La reciente sentencia de la Audiencia Nacional se mete en un jardín jurídico de mil pares. Porque, al afirmar que el Ejecutivo hubiera debido respetar su acuerdo inicial, está afirmando por las mismas que debería haber contravenido la Ley de Presupuestos. Eso es jurídicamente insostenible. Los jueces de la Audiencia Nacional saben de sobra que, cuando dos leyes entran en conflicto, prevalece siempre la de mayor rango. Y, en este caso, la de mayor rango era, sin duda alguna, la Ley de Presupuestos. Por lo demás, el Ejecutivo está obligado en todo caso a someterse a las decisiones del Legislativo.

Es cierto que a menudo –muy a menudo– no estoy de acuerdo con las leyes. Cabe decir incluso que, en términos generales, la legalidad vigente me parece deleznable.
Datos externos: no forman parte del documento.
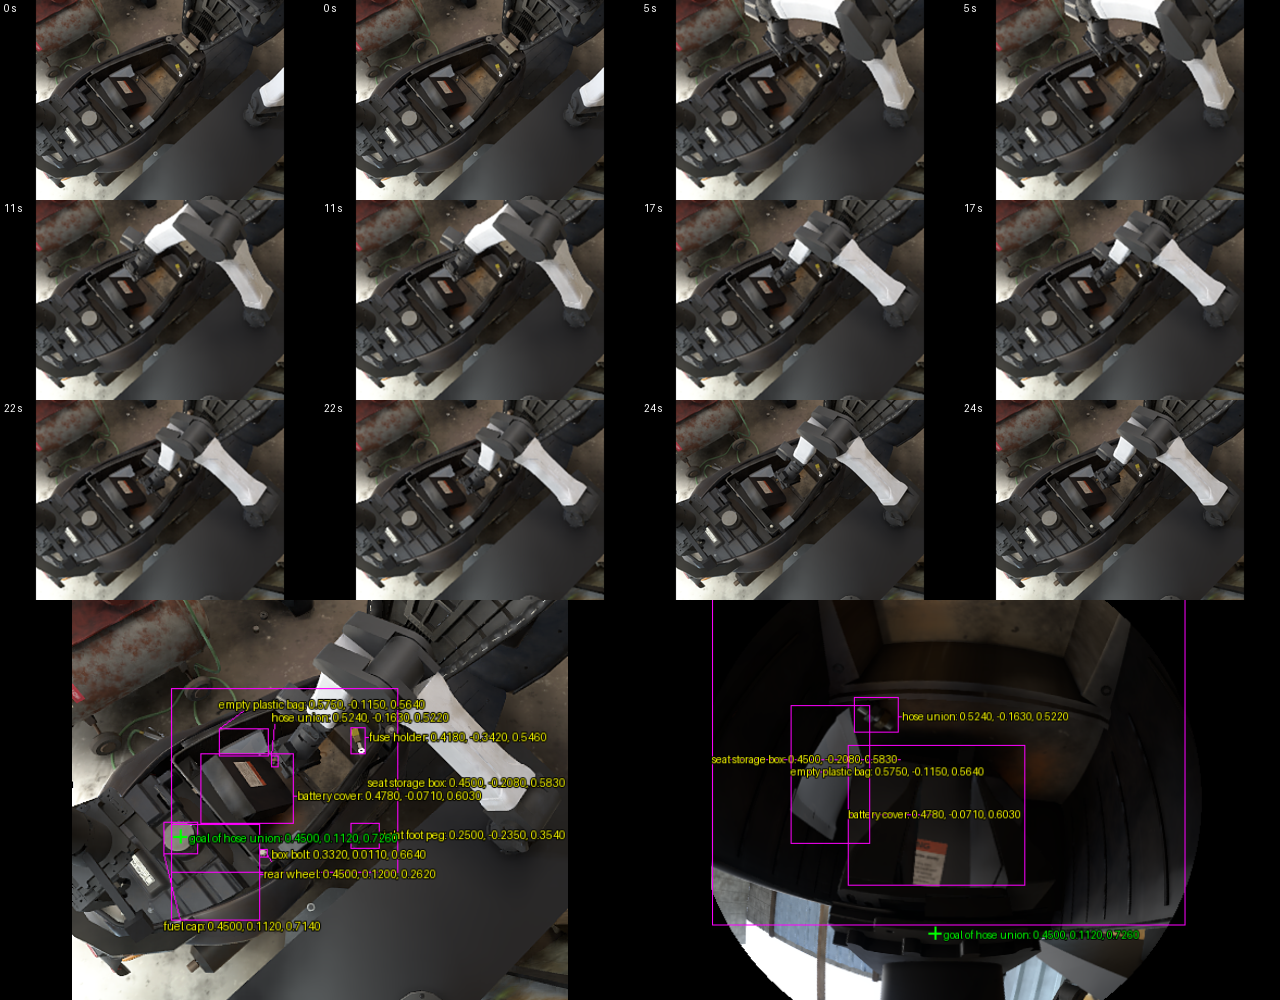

Ahora bien: si de lo que se trata es de decidir si algo se sujeta o no se sujeta a la ley, entonces sólo cabe contestar desde el punto de vista de la ley, le guste a uno lo que le guste.

Así se lo dije a mi buen amigo Gervasio Guzmán.

–¡Pero tú no eres un experto jurista! –me espetó, en tono irritado–. ¡Todo esto que argumentas no pasa de ser tu propio punto de vista!

–Naturalmente, Gervasio –le contesté–. ¿Qué otro punto de vista podría darte, sino el mío? Creí que era de eso de lo que hablábamos.

 

Un Pérez Pérez (*)

Partido Atlético de Madrid-Levante. Segunda División.

¿Alguien sabe por qué los árbitros son citados siempre por sus dos apellidos? A los jugadores se les llama por diminutivos, por apodos, por alias... Hay Gutis, hay Juanitos, hay Pelusas, hay Petetes y hasta hay Locos. Pero a los árbitros no. Siempre los dos apellidos. Y que no me digan que es para evitar equívocos: a un tío que se apellida Japón no hay necesidad de distinguirlo. Se distingue solo. Pero, nada: los comentaristas deportivos dicen siempre: «Arbitra el encuentro el colegiado Japón Sevilla». ¡Japón Sevilla! ¡Pero si parece un vuelo transcontinental!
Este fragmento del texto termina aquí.